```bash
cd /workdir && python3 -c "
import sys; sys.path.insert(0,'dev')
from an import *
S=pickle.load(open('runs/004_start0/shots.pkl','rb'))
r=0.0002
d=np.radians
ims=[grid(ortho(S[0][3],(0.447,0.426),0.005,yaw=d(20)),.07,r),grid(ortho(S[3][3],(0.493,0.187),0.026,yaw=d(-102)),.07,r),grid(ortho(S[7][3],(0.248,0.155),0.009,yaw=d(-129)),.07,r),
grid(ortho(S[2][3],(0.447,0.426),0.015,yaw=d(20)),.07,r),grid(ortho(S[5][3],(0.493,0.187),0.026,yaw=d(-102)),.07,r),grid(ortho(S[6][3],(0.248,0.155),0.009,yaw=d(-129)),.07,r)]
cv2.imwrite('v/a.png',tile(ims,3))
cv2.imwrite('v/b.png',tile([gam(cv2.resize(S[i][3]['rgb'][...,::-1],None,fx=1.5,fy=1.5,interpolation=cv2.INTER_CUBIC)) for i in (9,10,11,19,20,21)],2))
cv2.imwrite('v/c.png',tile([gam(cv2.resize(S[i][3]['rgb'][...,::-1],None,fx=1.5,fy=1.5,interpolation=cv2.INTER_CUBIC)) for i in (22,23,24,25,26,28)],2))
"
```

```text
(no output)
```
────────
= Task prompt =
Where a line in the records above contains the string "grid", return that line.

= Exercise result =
ims=[grid(ortho(S[0][3],(0.447,0.426),0.005,yaw=d(20)),.07,r),grid(ortho(S[3][3],(0.493,0.187),0.026,yaw=d(-102)),.07,r),grid(ortho(S[7][3],(0.248,0.155),0.009,yaw=d(-129)),.07,r),
grid(ortho(S[2][3],(0.447,0.426),0.015,yaw=d(20)),.07,r),grid(ortho(S[5][3],(0.493,0.187),0.026,yaw=d(-102)),.07,r),grid(ortho(S[6][3],(0.248,0.155),0.009,yaw=d(-129)),.07,r)]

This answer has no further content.